Há, porém, uma intuição filosófica delicada: definir é limitar. Em “Definição”, os olhos da amada não podem ser conceituados — porque, se fossem, perderiam sua essência. Amar, aqui, é preservar o mistério.
O amor não é apenas sentimento: é força criadora de mundos.
O olhar social ne a ironia política
A serenata também sabe observar o mundo.
Em “José operário”, a repetição quase litúrgica denuncia a desigualdade estrutural: a “bomba” sempre estoura no mesmo lugar. Em “Soneto do dinheiro” e “O pirulito da eleição”, a crítica assume forma rimada e satírica. Já em “Banana Sunday”, o humor se transforma em caricatura política — um retrato ácido do populismo e da superficialidade pública.

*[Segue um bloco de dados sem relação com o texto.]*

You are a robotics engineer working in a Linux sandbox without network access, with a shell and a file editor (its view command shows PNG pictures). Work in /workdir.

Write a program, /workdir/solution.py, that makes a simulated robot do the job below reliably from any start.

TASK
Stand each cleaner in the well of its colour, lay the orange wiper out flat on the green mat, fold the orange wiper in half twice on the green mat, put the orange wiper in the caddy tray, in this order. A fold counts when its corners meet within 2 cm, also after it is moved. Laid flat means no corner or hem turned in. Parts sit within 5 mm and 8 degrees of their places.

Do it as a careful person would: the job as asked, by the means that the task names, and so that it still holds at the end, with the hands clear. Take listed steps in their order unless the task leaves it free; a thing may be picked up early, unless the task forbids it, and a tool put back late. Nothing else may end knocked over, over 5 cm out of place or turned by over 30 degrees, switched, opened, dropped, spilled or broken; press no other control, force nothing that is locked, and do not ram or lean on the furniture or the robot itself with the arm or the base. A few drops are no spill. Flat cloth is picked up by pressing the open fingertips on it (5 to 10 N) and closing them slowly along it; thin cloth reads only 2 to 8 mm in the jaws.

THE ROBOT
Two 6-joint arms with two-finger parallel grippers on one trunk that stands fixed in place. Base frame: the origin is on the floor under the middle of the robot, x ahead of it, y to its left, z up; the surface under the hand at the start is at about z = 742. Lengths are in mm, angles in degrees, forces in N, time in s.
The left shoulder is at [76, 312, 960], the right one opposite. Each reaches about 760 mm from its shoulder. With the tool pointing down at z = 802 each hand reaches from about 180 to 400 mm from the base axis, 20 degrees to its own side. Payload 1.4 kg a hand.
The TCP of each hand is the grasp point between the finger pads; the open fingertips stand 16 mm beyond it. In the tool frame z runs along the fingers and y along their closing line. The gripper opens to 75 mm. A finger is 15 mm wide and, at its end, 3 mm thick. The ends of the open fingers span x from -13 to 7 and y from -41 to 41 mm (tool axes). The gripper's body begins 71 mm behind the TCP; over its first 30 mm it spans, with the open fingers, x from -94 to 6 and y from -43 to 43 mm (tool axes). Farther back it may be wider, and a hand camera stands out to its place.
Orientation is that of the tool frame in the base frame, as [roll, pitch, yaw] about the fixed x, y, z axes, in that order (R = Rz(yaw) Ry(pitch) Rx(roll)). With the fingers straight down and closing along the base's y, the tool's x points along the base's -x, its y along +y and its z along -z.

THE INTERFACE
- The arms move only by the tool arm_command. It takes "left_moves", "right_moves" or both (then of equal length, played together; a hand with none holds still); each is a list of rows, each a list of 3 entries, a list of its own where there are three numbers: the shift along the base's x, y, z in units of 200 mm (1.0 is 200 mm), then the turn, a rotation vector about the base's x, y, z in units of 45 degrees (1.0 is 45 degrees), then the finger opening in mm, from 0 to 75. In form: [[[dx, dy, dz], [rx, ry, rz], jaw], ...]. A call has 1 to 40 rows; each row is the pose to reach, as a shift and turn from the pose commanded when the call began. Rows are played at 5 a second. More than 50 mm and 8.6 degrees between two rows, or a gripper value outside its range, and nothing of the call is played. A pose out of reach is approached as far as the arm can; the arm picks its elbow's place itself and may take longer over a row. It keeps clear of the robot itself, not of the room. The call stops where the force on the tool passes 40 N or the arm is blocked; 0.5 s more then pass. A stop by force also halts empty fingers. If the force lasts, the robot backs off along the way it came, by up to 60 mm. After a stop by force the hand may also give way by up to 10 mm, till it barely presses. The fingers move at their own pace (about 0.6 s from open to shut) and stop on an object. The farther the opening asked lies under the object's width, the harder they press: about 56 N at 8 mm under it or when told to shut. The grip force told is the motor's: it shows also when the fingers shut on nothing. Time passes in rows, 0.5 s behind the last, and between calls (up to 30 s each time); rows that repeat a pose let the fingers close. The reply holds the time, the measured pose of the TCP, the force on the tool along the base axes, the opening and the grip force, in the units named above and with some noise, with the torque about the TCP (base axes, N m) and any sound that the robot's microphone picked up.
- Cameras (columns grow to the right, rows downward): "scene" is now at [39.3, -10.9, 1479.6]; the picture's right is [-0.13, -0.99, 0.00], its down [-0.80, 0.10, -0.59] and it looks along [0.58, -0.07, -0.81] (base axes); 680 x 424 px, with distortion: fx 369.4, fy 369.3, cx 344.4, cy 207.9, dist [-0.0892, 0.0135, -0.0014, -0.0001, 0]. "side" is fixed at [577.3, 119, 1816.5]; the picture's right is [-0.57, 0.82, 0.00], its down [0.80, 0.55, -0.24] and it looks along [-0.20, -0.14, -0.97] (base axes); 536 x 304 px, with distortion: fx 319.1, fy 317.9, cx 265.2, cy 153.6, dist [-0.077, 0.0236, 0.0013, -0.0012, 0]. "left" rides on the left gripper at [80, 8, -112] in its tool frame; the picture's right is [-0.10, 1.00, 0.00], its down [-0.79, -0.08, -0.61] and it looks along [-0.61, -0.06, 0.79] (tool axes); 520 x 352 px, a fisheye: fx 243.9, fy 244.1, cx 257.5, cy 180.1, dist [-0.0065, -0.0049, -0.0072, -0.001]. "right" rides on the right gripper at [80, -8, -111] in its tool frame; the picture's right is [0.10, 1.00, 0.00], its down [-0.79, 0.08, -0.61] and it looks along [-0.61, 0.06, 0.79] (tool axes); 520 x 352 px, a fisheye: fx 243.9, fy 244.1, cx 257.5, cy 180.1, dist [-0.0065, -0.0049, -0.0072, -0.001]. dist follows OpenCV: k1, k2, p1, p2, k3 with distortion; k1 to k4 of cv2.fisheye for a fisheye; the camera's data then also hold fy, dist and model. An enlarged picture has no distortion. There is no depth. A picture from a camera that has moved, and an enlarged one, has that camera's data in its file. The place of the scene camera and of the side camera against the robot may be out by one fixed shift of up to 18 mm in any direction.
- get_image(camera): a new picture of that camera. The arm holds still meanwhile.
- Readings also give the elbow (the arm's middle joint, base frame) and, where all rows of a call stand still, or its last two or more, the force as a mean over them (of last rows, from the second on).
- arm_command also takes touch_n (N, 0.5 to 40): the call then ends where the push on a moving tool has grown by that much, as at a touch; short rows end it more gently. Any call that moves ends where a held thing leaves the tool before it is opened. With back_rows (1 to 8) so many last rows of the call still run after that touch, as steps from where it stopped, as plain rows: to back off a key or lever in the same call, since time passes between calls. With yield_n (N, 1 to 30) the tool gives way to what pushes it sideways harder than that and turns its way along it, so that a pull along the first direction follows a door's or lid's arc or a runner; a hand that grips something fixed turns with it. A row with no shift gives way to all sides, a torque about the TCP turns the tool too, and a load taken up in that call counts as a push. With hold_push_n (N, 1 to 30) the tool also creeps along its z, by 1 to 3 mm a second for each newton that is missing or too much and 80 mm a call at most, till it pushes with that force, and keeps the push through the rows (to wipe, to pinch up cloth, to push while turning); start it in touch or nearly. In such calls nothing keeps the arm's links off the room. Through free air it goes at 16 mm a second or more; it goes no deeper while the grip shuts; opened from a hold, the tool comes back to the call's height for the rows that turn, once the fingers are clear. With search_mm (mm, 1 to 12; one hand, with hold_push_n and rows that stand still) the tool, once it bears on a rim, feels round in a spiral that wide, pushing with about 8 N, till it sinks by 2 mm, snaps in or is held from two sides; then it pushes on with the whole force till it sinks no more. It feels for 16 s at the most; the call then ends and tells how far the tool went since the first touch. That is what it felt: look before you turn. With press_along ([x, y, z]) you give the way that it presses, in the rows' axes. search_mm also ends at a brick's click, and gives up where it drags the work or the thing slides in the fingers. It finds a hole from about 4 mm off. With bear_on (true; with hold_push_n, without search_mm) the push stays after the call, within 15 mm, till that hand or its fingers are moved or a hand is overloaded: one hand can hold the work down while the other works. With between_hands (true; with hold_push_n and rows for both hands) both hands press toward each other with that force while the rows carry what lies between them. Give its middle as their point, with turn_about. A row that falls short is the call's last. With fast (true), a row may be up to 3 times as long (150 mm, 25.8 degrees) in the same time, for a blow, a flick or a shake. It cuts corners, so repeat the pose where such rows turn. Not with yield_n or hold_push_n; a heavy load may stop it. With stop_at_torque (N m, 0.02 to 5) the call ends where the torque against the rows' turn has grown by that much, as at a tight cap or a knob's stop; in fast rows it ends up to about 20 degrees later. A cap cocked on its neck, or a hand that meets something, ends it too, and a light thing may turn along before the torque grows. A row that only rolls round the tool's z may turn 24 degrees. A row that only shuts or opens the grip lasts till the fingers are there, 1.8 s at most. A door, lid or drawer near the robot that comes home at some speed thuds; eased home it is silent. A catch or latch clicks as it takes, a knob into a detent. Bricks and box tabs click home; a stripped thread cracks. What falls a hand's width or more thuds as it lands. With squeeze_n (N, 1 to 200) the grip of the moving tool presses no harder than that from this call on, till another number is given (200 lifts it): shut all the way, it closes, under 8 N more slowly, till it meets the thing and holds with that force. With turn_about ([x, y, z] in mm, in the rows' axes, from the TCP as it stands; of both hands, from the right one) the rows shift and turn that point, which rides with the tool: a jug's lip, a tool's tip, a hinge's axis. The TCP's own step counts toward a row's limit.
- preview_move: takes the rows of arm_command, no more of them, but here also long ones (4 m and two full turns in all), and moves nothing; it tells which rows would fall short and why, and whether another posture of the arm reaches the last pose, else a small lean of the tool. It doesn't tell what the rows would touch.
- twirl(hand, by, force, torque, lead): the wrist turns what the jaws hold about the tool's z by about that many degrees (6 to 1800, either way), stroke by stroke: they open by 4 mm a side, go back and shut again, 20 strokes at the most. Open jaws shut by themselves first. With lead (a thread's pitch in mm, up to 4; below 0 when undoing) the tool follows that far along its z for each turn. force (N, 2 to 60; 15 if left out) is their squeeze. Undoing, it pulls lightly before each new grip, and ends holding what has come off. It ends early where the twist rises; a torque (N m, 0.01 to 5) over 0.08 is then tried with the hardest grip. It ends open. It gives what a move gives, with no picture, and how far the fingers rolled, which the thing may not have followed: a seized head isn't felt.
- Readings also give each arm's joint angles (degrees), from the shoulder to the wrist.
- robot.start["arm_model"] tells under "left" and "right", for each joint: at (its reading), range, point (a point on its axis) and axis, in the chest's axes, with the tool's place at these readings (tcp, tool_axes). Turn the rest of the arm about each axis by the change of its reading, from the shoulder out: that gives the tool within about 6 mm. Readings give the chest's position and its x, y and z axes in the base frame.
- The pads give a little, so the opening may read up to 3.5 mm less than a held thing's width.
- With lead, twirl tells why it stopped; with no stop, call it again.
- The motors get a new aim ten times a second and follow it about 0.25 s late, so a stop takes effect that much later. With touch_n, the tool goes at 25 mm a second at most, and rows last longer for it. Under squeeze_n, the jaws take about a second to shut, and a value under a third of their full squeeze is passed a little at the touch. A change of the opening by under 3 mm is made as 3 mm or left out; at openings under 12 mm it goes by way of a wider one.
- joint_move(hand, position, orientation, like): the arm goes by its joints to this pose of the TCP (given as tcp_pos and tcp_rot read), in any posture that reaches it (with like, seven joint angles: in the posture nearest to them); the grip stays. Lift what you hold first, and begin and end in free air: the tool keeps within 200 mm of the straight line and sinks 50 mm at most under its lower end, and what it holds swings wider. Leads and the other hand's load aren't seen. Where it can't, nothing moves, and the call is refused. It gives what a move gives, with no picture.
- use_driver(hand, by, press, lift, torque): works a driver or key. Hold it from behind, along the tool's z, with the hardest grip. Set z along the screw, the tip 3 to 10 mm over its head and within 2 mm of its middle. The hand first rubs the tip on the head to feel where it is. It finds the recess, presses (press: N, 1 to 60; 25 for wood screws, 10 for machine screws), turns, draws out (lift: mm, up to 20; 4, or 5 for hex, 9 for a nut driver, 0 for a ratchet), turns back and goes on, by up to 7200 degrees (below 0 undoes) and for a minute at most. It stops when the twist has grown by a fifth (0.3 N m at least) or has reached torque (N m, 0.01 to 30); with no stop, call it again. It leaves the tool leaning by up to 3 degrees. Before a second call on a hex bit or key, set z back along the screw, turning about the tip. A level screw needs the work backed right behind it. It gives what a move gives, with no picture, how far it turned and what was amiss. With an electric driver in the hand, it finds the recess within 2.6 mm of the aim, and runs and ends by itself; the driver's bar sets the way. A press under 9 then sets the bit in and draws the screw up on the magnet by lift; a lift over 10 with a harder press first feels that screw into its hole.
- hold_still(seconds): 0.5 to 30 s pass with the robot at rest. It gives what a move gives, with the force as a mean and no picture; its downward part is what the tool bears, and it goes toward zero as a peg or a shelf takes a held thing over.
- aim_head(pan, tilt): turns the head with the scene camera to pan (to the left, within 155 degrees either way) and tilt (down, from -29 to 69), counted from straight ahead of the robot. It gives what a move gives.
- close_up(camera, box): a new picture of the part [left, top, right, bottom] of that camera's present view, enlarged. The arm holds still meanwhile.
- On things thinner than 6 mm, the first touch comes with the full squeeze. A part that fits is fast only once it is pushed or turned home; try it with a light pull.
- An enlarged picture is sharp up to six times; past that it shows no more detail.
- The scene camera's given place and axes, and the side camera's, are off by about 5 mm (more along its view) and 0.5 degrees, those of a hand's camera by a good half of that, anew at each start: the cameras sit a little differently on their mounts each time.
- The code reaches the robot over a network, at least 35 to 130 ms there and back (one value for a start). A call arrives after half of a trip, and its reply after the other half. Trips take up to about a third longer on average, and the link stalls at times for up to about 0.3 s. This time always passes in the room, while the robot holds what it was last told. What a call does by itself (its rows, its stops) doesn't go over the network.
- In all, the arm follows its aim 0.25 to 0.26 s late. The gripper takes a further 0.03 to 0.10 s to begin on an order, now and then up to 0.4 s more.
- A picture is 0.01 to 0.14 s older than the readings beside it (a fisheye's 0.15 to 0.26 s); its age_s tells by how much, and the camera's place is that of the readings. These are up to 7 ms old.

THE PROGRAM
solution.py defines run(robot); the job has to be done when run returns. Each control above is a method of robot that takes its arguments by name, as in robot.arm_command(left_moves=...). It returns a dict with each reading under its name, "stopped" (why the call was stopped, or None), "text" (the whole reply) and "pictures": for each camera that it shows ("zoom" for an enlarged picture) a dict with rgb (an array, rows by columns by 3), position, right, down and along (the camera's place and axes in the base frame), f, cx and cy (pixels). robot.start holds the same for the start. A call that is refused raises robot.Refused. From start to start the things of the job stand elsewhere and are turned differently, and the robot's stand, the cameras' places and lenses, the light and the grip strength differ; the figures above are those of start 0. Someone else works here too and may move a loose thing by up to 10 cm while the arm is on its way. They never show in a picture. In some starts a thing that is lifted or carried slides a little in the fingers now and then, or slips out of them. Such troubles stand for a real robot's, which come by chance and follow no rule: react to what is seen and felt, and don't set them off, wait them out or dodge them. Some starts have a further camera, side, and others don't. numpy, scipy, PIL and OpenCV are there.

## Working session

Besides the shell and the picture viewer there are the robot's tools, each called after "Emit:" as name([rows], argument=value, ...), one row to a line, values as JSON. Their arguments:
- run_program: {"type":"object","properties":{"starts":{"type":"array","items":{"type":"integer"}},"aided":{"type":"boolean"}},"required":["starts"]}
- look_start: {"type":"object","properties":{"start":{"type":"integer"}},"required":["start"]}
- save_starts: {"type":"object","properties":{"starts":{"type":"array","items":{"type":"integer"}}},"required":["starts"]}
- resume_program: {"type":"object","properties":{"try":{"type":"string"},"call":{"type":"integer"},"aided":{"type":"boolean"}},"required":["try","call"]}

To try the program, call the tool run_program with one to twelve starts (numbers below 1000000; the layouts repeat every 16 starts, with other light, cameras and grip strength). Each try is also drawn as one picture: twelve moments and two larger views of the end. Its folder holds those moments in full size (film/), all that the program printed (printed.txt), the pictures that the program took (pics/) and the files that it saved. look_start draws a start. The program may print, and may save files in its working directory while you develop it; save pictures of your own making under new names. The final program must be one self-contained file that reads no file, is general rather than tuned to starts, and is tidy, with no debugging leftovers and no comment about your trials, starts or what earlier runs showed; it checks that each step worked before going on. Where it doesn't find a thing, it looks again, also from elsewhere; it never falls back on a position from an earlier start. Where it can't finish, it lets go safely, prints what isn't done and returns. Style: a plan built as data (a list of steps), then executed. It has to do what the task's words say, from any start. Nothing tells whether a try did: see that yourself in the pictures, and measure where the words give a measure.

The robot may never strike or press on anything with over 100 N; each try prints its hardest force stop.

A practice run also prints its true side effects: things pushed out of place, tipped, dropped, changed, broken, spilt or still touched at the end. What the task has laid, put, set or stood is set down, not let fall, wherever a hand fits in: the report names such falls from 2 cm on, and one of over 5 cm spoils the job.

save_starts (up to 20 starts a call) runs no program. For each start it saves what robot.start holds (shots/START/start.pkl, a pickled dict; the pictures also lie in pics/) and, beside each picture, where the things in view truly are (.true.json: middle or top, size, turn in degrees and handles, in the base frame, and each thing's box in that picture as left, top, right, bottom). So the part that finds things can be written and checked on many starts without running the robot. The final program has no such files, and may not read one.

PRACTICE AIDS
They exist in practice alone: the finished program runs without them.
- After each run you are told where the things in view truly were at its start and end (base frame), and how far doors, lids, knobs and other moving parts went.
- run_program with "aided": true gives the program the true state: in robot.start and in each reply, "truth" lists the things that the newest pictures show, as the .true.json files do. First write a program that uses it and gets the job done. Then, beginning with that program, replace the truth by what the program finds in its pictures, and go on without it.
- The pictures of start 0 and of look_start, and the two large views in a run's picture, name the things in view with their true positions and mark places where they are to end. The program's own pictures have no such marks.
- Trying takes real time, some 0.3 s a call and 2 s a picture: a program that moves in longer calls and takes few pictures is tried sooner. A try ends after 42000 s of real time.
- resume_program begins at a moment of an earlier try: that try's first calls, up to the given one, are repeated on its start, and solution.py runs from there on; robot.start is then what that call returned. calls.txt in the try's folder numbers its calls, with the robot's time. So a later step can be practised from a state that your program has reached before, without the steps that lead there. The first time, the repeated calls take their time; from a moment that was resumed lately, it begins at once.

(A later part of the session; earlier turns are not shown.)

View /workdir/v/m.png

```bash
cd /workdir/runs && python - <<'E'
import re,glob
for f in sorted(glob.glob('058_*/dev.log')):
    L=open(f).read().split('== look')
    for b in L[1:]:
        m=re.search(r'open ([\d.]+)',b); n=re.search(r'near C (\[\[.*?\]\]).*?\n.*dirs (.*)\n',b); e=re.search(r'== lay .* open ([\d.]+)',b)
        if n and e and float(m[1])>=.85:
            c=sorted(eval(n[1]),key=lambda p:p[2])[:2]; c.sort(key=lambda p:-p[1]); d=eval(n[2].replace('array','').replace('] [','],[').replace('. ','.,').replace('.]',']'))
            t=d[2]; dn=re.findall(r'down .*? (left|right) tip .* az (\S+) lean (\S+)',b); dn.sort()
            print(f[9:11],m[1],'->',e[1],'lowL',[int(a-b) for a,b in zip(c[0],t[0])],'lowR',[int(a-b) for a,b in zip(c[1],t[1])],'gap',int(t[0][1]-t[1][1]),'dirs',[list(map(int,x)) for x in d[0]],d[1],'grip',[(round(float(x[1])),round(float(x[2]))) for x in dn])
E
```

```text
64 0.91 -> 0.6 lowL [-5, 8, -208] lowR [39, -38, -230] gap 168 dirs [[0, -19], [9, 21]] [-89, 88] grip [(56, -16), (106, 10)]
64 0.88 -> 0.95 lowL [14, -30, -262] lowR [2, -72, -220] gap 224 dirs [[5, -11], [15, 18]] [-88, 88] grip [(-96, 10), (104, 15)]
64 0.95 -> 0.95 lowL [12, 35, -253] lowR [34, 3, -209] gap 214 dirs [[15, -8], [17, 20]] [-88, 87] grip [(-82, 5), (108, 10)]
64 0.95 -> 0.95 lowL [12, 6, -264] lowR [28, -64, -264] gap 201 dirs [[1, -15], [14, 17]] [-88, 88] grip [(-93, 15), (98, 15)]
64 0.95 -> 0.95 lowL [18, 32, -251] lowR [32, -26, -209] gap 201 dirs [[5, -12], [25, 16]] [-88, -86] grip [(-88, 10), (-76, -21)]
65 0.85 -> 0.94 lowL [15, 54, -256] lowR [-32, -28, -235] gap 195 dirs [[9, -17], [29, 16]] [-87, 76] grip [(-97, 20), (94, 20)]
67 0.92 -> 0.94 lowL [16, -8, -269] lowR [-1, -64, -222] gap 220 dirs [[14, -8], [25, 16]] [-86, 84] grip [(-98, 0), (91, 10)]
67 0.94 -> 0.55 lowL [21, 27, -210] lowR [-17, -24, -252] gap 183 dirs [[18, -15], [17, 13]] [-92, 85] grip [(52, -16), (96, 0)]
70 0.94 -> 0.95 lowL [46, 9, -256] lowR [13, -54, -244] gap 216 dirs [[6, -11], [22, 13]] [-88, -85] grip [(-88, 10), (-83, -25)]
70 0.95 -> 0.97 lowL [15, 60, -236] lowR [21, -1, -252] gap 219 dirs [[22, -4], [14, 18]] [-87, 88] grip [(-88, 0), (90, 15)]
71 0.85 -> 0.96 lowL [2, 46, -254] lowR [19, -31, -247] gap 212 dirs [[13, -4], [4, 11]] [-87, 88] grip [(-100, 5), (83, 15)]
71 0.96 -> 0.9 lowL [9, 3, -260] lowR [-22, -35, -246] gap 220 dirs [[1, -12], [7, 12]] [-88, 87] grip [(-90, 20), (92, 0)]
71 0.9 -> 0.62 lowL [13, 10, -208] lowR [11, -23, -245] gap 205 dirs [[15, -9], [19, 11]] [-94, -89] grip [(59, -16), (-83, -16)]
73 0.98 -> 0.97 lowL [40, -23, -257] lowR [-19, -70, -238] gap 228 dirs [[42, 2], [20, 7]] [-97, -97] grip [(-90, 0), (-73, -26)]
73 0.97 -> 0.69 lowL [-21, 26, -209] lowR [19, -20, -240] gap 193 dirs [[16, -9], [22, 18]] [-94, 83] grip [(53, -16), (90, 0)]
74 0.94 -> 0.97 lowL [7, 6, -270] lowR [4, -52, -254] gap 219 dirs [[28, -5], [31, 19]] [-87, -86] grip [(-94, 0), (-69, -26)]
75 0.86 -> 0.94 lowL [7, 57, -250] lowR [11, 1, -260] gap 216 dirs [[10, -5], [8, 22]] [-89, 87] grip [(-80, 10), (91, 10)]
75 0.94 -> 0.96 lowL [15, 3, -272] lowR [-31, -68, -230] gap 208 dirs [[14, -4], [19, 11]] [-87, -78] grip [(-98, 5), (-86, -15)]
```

Esses poemas revelam uma consciência social que não abandona a musicalidade. A crítica não se faz por panfleto, mas por ritmo e ironia.
A força da síntese
Um dos traços mais marcantes do livro é a capacidade de condensação. Muitos poemas são breves, quase aforismos líricos:
- “Viver um dia de cada vez é importante. / Viver bem um dia de cada vez é melhor.”
- “A primavera não precisa de um poema. / Ela é o próprio poema.”
- “Ao virarmos a folha de um livro nós formamos o vento necessário para empurrar o navio da nossa imaginação.”
Aqui, a poesia se aproxima da máxima filosófica. Não busca complexidade formal — busca clareza essencial.
Linguagem, ritmo e musicalidade
Predomina o verso livre, com uso frequente de repetição, paralelismo e enumeração. A musicalidade nasce da cadência interna — coerente com a ideia de serenata. Há momentos de humor lúdico, como em “Ivo viu a uva”, onde a brincadeira fonética transforma um exercício quase infantil em narrativa afetiva sobre encontro e partilha.
Há também experimentações formais interessantes, como “Caminhadas”, construída apenas por verbos que traduzem movimento, queda, persistência e chegada. É quase um resumo da vida em ações sucessivas.
Entre o íntimo e o universal
O livro oscila entre o quarto e a praça, entre a janela e o planeta. Em “Festa final”, estrelas dançam no Armagedom. Em “Navegar”, o amor assume forma mitológica — sereia e Proteu atravessando tempestades. Em “Estamos em guerra”, o mundo contemporâneo aparece fragmentado e inquieto.
Mas, ao final, o livro retorna à serenidade inicial. Poemas como “Sol na alma”, “Dia feliz” e “Serenamente” indicam uma escolha ética: viver melhor, escolher melhor, excluir o que não constrói.
Não se trata de ingenuidade. Trata-se de decisão.
Uma serenata que permanece
Serenata Serena Com Novas Toadas é um livro que aceita sua própria simplicidade como força estética. Não busca hermetismo, mas verdade. Não reivindica grandiosidade, mas permanência.
É a poesia de quem canta porque vive.
E vive porque canta.
Entre a juventude e a maturidade, entre o amor e a crítica social, entre a ironia e a contemplação, este livro oferece ao leitor algo raro: um percurso humano reconhecível.
Ao final, fica a sensação de que a serenata continua — não como espetáculo, mas como presença.
E talvez seja exatamente isso que a torna serena.